To cap it all, as World leaders gathered in France yesterday to commemorate the fallen of World War One, Donald Trump could not organise himself to travel 100 kilometres to attend the ceremony because it was raining and apparently his helicopter doesn’t like the rain.
One last hopeful thought is the impact the record number of women who were elected this time. Perhaps even in American politics the message is #Timesup.
Emma Cooper has been with Scottish Rural Action since it formed in early 2015 and this is the third Rural Parliament she has organised for SRA. Emma is the SRA representative on the National Transport Strategy Partnership Group. Prior to SRA, Emma managed a community-owned forest on Bute, where she still lives, and before that managed outdoor pursuit and youth work charities. Emma enjoys baking, outdoor pursuits and gardening outside of work and is a director of Rothesay Pavilion. Emma has a BSc in Applied Psychology and a Master in Public Administration and is a member of ACOSVO.

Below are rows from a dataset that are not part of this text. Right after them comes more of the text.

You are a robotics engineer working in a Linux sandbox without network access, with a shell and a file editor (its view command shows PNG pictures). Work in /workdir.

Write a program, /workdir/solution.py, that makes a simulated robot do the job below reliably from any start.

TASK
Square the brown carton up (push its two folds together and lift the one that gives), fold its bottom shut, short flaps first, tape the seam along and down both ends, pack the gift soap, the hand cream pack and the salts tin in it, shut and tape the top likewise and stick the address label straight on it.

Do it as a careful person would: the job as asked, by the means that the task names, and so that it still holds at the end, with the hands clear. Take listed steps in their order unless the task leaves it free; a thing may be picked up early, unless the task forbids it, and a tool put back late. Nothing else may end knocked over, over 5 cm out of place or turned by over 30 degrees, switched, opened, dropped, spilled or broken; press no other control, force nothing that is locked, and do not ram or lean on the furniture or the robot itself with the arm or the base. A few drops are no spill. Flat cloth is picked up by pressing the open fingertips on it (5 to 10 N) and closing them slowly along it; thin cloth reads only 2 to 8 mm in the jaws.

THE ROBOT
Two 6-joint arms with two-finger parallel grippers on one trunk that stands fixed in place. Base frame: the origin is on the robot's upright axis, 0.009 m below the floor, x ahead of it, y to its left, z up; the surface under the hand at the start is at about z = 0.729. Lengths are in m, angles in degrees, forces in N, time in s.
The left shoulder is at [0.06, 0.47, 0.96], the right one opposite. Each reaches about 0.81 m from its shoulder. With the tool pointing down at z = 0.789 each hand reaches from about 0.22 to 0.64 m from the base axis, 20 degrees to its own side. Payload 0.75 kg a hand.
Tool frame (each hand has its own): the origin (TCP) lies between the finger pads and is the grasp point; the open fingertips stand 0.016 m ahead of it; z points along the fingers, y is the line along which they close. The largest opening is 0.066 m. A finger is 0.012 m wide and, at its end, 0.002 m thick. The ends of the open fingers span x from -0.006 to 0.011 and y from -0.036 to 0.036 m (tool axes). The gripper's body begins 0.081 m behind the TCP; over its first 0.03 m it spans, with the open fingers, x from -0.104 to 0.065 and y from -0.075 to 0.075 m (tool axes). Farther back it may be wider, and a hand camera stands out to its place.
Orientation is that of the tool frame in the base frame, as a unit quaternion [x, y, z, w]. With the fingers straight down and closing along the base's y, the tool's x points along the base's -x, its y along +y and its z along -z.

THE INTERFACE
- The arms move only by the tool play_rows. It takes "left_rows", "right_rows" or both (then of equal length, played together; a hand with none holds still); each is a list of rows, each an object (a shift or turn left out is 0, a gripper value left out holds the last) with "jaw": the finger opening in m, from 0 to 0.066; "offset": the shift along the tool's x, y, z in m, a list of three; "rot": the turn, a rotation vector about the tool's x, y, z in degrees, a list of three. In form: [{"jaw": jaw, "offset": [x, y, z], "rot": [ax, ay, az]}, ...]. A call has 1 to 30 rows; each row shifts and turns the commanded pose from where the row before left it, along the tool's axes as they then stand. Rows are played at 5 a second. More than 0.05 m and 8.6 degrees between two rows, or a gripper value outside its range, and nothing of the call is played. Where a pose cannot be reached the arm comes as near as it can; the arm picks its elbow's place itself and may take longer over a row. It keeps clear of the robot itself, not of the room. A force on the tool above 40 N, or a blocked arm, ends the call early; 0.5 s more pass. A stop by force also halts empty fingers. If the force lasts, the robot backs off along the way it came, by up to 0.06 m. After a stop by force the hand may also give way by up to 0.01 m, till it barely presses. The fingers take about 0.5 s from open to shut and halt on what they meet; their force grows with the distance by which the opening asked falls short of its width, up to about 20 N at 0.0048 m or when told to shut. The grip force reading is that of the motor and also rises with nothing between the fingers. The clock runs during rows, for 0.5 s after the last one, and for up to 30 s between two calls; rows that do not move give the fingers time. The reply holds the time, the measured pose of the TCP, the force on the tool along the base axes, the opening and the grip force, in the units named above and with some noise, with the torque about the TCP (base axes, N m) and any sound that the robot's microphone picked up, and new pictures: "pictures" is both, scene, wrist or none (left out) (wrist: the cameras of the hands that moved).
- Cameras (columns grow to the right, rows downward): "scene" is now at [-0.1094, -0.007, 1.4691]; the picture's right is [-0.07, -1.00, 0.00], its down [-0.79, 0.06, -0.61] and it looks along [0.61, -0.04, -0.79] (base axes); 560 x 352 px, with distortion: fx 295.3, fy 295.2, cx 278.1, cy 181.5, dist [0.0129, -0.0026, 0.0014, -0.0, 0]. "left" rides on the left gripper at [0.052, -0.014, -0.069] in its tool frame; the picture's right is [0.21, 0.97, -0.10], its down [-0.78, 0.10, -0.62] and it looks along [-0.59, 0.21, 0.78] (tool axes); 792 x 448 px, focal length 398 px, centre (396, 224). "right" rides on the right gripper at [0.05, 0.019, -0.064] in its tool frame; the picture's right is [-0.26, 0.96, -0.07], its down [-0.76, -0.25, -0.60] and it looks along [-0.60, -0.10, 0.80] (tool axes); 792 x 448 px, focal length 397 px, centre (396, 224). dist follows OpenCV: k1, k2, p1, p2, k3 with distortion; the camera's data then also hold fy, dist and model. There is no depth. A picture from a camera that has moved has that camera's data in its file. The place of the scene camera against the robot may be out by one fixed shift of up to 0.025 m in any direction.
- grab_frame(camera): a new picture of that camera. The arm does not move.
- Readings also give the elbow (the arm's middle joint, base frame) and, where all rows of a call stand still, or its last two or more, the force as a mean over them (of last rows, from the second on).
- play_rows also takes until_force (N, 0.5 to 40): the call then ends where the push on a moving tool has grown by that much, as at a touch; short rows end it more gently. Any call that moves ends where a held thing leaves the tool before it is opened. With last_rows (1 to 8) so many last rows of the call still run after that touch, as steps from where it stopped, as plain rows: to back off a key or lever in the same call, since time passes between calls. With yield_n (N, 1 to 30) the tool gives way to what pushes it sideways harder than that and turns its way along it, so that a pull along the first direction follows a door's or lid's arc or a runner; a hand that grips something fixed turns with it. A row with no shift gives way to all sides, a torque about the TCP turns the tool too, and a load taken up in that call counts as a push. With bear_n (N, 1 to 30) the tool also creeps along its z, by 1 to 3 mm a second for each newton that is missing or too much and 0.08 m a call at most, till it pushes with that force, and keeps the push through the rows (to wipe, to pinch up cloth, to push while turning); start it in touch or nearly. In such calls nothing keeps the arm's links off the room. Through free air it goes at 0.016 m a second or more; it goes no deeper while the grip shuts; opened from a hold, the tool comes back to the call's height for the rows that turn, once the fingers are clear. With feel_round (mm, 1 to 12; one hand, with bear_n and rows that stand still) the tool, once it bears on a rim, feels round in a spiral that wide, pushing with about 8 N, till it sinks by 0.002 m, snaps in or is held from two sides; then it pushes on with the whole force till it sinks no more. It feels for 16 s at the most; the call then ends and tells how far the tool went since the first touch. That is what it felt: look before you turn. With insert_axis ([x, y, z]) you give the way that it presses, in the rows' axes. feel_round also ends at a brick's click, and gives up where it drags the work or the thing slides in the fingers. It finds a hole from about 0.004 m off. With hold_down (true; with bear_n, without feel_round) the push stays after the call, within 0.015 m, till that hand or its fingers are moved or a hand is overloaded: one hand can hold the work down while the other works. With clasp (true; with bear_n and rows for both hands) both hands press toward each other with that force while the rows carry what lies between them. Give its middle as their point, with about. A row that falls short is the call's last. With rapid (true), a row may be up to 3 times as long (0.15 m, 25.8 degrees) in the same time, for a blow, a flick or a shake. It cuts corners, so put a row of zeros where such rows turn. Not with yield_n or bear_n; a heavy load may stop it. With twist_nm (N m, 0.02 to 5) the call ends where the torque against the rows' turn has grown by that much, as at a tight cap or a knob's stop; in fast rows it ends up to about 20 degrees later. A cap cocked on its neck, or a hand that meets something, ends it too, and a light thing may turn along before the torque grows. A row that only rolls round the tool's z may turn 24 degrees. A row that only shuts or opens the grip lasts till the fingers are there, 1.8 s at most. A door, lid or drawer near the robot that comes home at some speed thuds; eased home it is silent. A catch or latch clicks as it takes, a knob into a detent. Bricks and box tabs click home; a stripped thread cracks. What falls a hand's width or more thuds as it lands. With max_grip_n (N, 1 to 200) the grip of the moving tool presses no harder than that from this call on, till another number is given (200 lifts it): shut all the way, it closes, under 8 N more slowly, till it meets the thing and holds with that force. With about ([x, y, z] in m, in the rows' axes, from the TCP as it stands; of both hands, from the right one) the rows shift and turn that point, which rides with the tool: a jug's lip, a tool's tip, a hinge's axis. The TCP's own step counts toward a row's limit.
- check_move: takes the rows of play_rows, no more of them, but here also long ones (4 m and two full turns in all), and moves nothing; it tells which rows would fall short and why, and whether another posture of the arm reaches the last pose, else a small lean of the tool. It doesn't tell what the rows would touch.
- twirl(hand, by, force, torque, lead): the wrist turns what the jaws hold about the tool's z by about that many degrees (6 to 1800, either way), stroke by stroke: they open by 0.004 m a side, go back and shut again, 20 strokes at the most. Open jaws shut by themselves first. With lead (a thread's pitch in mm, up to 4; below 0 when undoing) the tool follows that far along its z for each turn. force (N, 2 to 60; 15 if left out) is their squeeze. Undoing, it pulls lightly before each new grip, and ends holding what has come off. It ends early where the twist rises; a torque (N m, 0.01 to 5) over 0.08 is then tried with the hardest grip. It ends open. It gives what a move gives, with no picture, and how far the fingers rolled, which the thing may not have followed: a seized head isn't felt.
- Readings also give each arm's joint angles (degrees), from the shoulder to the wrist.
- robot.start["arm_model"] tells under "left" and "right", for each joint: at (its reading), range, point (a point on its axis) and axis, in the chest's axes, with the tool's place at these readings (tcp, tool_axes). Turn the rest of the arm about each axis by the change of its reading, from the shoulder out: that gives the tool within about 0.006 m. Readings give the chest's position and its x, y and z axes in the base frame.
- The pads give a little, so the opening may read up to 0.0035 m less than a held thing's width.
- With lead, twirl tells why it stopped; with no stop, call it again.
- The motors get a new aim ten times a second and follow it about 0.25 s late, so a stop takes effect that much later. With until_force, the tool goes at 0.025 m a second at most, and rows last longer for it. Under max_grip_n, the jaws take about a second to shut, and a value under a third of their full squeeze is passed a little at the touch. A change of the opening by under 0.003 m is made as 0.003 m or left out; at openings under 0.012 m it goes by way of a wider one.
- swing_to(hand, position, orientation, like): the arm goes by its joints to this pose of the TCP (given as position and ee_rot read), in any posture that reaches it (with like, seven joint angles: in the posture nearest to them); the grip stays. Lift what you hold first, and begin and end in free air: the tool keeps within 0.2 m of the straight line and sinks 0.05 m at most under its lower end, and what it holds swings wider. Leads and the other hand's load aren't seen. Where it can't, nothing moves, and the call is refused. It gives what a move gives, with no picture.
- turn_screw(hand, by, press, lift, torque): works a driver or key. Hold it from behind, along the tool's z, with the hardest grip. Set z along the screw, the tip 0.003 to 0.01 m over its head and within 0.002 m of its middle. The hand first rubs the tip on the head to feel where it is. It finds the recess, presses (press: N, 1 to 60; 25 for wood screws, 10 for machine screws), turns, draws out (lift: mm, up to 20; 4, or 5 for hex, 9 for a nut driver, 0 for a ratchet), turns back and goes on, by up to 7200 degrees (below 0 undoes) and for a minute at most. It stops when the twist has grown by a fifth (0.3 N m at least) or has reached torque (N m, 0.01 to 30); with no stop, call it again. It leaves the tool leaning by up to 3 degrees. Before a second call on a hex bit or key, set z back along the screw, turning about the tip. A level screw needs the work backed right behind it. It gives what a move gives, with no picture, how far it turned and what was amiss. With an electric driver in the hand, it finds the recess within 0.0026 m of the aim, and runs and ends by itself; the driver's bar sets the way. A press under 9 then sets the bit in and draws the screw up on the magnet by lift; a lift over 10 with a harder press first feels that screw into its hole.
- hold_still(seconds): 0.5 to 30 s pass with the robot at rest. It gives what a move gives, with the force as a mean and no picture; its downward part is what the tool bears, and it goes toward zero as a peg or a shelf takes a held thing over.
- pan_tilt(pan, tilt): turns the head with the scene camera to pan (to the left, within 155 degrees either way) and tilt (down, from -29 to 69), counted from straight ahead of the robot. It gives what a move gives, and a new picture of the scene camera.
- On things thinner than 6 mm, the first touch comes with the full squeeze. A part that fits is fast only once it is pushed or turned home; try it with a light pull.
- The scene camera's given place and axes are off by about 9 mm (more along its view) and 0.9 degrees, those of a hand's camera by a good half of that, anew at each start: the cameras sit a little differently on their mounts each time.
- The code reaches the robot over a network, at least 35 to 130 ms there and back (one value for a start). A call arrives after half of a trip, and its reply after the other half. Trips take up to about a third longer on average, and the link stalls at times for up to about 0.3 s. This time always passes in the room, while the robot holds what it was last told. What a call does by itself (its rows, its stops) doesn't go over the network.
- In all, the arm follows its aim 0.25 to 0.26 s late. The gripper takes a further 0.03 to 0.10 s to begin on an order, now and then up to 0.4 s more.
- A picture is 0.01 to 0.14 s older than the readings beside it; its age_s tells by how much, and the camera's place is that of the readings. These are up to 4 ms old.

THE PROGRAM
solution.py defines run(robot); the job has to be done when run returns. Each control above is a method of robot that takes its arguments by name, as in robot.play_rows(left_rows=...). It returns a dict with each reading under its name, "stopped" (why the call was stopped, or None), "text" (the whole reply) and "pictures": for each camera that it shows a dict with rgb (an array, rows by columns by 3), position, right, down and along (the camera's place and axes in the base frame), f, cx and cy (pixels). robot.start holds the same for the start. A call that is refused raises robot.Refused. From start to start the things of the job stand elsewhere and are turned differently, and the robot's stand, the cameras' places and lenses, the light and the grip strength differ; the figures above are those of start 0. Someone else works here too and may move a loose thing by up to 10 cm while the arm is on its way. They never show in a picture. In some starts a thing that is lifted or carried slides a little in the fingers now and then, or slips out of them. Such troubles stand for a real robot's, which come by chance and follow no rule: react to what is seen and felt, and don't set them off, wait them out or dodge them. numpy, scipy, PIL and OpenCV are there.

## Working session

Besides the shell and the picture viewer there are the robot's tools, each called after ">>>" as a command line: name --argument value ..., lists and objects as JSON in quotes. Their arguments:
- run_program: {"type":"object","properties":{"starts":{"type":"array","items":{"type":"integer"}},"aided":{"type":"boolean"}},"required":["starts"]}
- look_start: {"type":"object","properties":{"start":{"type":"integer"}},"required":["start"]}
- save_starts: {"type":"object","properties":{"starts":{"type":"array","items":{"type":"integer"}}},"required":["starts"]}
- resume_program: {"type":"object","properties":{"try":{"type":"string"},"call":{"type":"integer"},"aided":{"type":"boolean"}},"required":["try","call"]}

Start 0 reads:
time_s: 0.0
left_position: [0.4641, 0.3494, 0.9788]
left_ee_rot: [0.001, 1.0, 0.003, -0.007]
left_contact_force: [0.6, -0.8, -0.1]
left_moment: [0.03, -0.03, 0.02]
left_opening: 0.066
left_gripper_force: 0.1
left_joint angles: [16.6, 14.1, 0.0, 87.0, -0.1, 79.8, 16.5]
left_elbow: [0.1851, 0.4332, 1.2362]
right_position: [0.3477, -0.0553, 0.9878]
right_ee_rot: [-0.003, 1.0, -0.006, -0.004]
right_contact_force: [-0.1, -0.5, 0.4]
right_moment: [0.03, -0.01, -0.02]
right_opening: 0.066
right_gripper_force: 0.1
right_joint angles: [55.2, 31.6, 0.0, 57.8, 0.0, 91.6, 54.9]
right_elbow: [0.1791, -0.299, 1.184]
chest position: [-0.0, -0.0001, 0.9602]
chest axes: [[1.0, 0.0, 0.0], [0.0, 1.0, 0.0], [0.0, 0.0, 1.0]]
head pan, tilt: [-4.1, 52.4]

After a career in teaching, living the dream to become a farmer began in 2000. Daye Tucker farms sheep on 400 acres in the Endrick Valley in West Stirlingshire. Like so many new entrants to farming, she farmed without subsidy until 2016 operating on an un level financial playing field.
In 2006 she became a Scottish Enterprise Rural Leader and began to contribute to rural cohesion by joining & sharing links With Rural Stakeholder & Community Groups. Her proudest achievement is her involvement with the creation of the Rural Skills & Agricultural Modern Apprenticeships Schemes.
As Convenor of Killearn Community Futures Company she encouraged the growth & support of many grass roots projects the largest of which was the renovation & expansion of Killearn Village Hall.